= Pharmacoeconomics =

Economics of pharmaceutical use in healthcare

Pharmacoeconomics refers to the scientific discipline that compares the value of one pharmaceutical drug or drug therapy to another. It is a sub-discipline of health economics. A pharmacoeconomic study evaluates the cost (expressed in monetary terms) and effects (expressed in terms of monetary value, efficacy or enhanced quality of life) of a pharmaceutical product. Pharmacoeconomic studies serve to guide optimal healthcare resource allocation, in a standardized and scientifically grounded manner.

== Economic evaluation ==
Pharmacoeconomics centers on the economic evaluation of pharmaceuticals, and can use cost-minimization analysis, cost-benefit analysis, cost-effectiveness analysis or cost-utility analysis. Quality-adjusted life years have become the dominant outcome of interest in pharmacoeconomic evaluations, and many studies employ a cost-per-QALY analysis. Economic evaluations are carried out alongside randomized controlled trials and using methods of decision-analytic modeling. Pharmacoeconomics is a useful method of economic evaluation of various treatment options. As more expensive drugs are being developed and licensed it has become imperative especially in context of developing countries where resources are scarce to apply the principles of pharmacoeconomics for various drugs and treatment options so that maximum improvement in quality of life can be achieved in minimum cost.

== In policy ==
In 1993, Australia became the first nation to use pharmacoeconomic analysis as part of the process for deciding whether new drugs should be subsidized by the Federal Government. The Pharmaceutical Benefits Advisory Committee (PBAC) advises Federal Government ministers on whether new drugs should be placed on a list for of drugs that consumers can then purchase from pharmacies at a subsidized price. Since 1993, this approach to evaluating costs and benefits is used in Canada, Finland, New Zealand, Norway, Sweden, and the UK.
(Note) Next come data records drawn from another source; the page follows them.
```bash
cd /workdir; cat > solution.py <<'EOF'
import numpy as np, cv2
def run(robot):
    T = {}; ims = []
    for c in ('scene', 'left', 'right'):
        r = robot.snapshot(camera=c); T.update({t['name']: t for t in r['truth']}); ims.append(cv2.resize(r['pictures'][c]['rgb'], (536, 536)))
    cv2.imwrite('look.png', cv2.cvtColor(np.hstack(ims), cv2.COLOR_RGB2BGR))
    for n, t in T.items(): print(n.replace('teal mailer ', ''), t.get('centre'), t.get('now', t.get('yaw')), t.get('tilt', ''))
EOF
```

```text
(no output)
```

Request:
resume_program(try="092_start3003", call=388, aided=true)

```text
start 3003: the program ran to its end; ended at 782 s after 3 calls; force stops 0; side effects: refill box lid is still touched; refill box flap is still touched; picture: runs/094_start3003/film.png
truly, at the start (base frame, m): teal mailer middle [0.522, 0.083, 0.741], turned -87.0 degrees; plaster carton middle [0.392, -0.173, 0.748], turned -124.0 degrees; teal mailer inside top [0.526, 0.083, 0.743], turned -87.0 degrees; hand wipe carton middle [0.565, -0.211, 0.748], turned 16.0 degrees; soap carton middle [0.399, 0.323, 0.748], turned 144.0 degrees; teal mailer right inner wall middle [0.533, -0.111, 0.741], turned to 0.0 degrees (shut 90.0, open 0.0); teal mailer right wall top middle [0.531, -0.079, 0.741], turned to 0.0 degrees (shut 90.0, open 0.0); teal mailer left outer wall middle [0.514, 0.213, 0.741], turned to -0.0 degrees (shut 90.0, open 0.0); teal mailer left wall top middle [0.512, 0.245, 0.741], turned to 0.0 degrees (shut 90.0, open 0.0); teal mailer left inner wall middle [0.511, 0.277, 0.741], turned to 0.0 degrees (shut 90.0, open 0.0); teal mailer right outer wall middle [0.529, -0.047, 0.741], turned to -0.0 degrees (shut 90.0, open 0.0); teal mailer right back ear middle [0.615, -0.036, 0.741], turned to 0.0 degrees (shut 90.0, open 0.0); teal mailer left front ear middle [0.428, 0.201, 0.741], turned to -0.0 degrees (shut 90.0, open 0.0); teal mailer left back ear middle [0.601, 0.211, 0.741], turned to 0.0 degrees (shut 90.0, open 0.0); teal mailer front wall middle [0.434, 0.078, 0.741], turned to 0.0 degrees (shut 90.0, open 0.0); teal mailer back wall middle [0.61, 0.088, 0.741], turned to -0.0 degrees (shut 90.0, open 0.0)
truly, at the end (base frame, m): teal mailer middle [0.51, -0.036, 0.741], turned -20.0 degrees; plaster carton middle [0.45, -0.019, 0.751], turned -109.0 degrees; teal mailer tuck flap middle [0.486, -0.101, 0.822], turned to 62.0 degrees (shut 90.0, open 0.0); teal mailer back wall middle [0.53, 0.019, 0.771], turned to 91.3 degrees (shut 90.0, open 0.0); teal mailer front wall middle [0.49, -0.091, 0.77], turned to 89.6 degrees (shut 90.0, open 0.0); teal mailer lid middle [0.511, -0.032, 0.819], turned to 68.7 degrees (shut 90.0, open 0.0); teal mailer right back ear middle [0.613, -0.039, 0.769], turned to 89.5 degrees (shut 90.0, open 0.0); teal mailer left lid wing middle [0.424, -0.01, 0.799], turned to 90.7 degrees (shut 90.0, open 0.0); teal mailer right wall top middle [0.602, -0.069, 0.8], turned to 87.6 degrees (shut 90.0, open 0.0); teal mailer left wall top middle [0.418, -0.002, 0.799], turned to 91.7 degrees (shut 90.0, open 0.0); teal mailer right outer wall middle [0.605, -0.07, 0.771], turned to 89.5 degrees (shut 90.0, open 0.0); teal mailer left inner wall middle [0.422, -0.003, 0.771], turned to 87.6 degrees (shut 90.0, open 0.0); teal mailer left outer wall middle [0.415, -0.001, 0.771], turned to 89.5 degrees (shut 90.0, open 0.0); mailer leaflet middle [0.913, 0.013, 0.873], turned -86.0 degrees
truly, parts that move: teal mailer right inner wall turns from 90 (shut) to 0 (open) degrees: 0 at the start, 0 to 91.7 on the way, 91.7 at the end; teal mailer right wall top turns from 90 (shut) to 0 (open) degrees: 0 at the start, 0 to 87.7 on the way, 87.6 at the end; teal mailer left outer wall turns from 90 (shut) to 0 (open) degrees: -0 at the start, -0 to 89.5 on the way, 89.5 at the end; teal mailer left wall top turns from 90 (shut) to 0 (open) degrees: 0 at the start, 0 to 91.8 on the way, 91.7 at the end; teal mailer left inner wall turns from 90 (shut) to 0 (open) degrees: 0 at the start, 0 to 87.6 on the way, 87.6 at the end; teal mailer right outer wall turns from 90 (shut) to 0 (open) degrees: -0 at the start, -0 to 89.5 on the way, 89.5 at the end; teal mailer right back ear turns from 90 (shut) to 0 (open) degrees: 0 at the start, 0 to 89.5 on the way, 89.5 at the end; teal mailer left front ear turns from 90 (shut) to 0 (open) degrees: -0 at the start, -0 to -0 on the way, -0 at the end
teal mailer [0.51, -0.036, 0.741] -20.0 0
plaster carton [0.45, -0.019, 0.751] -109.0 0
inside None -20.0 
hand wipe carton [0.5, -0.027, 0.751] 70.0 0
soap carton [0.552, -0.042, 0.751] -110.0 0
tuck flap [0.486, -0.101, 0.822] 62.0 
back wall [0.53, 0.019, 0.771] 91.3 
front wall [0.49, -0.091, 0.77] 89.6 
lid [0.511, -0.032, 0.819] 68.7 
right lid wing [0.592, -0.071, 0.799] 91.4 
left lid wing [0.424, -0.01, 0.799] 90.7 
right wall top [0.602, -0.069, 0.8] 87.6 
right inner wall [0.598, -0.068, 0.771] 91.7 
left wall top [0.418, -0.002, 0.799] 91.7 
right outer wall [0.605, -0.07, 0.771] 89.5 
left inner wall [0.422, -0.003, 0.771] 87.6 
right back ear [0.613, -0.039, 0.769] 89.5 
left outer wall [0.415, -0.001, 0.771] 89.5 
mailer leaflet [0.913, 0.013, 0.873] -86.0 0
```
== Impact of pharmaceutical innovations ==

In the past 30 years, major pharmaceutical innovations have improved condition-related outcomes for six serious medical conditions: ischemic heart disease, lung cancer, breast cancer, human immunodeficiency virus (HIV) infection, type 2 diabetes mellitus, and rheumatoid arthritis (RA). Spending on new pharmaceuticals and R&D, although expensive, is considered to bring net benefits, as it decreases overall health care costs. A study of 30 countries estimated that 73% of the increase in life expectancy in recent decades is due to new pharmaceuticals alone. Another study found that new drugs have reduced hospital usage by 25% per decade by replacing more expensive forms of care like surgery. It has been estimated that the cost per additional life-year gained thanks to pharmaceutical innovation was US$2,730, compared with US$61,000 for dialysis, a commonly used benchmark.